1. Was the permit issued in contravention of existing statutory authority, in that DER officials are required to comply with the Act of July 19, 1974, P.L. 486, 65 P.S. §261 et seq., colloquially, the Sunshine Law?

2. Was there a valid waiver of the requirements found in Regulation Sections 75.84 and 75.1131?

3. Did DER deny Appellant procedural due process in reviewing the application for the issuance of a permit?

4. Did DER act arbitrarily and capriciously in issuing a permit for a polyvinyl chloride (PVC) membrane-lined landfill?

[496]*496Initially, Appellant argues that the issuance of a permit by the Division of Solid Waste Management is in the nature of a deliberation2 as contemplated by the Sunshine Law.
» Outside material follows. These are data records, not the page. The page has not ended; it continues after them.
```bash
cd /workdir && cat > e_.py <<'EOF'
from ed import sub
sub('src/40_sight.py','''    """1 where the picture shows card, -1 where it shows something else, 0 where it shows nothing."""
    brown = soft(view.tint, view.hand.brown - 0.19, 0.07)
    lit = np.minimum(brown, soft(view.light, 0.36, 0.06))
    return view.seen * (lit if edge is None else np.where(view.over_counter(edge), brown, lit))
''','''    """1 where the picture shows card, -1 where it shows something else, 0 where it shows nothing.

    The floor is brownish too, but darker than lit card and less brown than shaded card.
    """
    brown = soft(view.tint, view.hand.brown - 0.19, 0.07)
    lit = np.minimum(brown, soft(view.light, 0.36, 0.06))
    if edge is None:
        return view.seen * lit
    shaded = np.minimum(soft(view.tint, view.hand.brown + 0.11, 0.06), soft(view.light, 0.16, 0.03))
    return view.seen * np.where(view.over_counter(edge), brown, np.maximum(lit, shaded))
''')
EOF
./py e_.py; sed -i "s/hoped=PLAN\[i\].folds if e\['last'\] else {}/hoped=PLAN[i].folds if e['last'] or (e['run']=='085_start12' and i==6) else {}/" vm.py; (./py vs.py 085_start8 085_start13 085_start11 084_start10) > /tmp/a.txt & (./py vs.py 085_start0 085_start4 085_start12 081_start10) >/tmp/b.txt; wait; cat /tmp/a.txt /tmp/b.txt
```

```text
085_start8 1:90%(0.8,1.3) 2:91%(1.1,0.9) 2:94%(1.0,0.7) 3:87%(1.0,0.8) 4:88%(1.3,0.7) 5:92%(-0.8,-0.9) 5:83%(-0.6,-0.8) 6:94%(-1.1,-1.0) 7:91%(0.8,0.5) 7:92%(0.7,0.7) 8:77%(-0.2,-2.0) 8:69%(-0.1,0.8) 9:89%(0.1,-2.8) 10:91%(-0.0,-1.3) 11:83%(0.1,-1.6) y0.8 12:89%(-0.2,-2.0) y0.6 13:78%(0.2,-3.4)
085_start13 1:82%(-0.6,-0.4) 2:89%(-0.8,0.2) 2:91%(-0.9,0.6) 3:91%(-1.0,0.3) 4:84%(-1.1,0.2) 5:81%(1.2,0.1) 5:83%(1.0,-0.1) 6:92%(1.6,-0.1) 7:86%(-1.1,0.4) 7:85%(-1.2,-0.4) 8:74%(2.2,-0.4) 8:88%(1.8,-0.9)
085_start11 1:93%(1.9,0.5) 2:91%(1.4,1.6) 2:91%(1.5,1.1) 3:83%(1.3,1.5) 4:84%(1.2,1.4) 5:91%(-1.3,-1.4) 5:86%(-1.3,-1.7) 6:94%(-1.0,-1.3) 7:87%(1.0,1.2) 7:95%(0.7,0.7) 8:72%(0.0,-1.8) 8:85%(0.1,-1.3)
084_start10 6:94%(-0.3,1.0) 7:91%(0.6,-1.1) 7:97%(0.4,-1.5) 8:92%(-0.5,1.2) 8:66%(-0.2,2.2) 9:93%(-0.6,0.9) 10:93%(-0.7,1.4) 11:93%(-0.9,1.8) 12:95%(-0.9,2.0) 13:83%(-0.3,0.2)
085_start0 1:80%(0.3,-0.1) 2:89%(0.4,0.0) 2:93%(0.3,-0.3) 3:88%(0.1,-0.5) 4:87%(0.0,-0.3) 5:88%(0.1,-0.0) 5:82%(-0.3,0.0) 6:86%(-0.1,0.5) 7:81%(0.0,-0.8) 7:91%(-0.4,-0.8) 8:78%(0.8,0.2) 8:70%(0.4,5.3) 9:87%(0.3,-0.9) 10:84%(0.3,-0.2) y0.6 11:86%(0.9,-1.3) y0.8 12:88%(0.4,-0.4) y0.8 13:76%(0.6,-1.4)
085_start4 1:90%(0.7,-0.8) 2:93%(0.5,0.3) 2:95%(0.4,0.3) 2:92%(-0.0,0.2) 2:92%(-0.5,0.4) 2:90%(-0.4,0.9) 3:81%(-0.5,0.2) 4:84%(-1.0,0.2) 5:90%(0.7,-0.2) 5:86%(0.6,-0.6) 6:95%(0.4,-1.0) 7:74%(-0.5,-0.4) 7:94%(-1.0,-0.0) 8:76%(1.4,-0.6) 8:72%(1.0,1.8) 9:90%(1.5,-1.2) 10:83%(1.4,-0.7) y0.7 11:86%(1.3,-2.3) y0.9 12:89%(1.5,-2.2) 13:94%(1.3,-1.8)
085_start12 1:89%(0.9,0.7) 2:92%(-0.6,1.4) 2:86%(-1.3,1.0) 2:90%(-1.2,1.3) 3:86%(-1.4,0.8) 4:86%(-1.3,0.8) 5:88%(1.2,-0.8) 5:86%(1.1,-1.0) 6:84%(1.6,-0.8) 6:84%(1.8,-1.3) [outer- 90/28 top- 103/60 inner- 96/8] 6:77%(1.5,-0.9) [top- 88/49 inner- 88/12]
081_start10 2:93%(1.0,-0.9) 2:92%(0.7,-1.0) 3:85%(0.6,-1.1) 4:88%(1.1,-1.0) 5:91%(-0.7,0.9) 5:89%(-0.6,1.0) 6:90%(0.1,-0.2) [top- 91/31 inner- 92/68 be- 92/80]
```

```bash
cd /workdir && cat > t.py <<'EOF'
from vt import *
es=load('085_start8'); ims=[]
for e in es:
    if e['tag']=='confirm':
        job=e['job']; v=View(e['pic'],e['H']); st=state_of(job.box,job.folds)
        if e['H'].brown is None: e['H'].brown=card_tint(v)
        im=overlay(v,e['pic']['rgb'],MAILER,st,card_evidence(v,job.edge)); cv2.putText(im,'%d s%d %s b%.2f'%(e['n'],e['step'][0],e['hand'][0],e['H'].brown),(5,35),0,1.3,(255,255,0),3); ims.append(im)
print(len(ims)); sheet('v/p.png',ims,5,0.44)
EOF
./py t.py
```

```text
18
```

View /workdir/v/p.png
Since it is admitted no public notice was given, she contends the permit is invalid.3 Further, she argues EHB, when confronted with these facts, erred when it dismissed her contention on the ground of lack of jurisdiction. We disagree.
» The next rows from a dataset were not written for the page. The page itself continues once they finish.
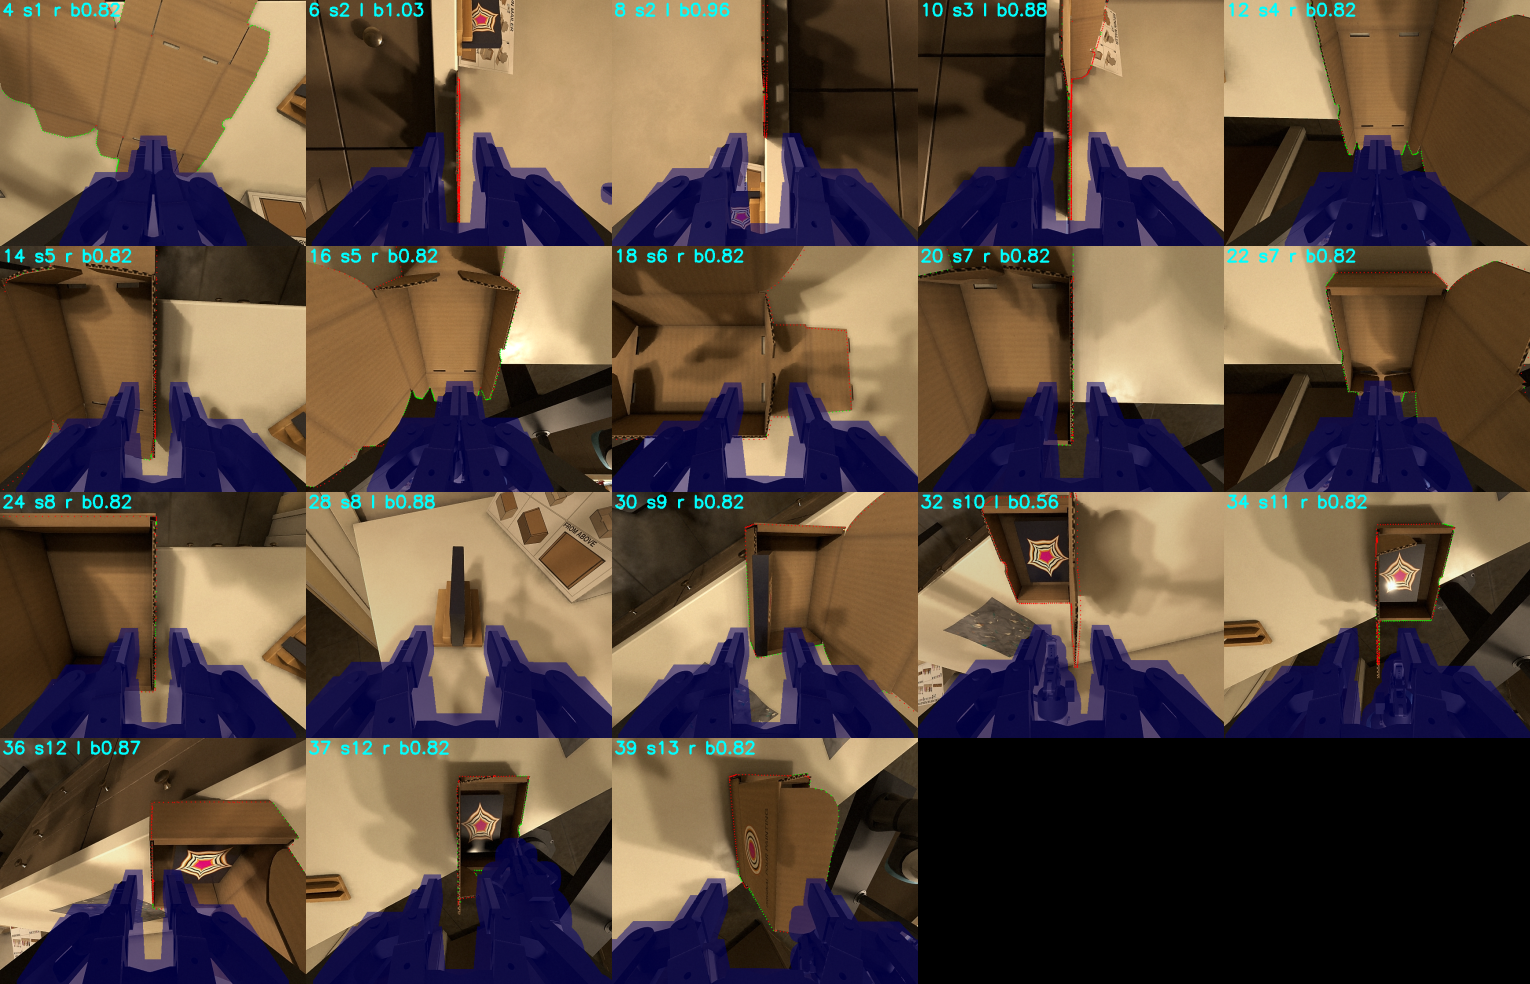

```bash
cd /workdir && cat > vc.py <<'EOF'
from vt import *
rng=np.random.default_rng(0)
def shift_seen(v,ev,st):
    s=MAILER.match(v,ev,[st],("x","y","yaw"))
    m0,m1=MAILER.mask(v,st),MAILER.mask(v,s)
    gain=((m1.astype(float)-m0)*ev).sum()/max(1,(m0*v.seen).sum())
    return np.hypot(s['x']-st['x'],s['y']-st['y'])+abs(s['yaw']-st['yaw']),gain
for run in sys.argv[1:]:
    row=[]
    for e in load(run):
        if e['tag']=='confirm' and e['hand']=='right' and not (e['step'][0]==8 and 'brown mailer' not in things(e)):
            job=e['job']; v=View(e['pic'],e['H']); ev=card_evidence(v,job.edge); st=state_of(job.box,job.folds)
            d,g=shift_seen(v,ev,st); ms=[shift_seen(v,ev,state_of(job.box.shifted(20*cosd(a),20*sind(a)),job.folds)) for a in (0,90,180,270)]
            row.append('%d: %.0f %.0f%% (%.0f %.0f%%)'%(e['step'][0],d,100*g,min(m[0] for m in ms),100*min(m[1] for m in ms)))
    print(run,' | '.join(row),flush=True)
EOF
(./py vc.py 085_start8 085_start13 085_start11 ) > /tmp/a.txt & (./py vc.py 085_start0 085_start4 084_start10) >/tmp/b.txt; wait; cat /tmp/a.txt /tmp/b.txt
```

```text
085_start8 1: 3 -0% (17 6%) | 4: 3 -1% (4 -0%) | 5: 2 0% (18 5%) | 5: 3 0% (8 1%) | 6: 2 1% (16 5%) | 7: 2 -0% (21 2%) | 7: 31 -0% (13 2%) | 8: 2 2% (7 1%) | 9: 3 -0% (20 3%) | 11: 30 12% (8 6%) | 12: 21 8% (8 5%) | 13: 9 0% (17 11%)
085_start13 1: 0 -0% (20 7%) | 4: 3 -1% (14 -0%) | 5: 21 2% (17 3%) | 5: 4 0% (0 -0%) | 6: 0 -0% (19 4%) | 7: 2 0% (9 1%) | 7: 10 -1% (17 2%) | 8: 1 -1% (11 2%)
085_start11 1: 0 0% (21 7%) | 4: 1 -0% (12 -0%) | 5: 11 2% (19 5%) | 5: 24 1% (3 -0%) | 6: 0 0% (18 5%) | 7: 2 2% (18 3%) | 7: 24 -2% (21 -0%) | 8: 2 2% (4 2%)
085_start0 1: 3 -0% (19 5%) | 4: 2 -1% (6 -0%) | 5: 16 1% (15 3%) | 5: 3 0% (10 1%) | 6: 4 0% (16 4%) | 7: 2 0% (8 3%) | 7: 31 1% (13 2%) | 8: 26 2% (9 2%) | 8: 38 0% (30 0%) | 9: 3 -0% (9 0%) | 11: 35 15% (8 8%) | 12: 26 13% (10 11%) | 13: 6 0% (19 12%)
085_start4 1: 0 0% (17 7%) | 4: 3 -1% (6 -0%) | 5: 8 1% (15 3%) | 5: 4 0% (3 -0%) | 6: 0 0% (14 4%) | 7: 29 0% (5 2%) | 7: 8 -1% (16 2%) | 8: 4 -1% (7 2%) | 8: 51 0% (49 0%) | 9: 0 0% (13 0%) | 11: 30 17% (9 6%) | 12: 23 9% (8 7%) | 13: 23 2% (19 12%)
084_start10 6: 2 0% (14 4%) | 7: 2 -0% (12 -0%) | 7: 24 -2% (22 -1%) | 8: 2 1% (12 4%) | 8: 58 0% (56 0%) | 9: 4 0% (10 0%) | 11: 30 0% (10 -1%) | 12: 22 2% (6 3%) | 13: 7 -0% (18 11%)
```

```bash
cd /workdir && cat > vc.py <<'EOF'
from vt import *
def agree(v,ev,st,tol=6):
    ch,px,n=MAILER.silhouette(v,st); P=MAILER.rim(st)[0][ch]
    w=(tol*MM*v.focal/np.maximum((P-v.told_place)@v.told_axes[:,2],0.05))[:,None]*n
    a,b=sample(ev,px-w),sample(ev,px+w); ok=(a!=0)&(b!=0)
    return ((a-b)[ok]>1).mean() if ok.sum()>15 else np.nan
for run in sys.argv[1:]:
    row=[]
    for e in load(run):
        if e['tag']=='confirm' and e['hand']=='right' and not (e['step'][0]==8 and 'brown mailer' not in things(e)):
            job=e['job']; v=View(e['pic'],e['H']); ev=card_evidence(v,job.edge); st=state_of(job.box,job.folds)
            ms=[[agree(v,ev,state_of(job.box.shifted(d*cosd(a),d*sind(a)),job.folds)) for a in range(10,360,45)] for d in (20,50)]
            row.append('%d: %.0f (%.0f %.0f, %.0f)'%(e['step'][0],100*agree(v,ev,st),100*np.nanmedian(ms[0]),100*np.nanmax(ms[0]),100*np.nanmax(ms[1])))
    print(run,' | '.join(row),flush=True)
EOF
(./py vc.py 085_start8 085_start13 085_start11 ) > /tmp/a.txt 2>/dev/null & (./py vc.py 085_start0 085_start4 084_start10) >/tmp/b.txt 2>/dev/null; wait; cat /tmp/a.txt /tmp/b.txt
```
The EHB properly concluded that it lacked jurisdiction to resolve this issue. Section 9 of the Sunshine Law, 65 P.S. §269, is unequivocal in providing:

“The Commonwealth Court shall have original jurisdiction of actions involving State agencies and the courts of common pleas shall ha.ve original jurisdiction of actions involving other agencies to render declaratory judgments or to enforce this act, by injunction or other remedy deemed appropriate by the court. The action may be brought by any person in the judicial district where such person resides or has his principal place of business, where the agency whose act is complained of is located or where the act complained of occurred.”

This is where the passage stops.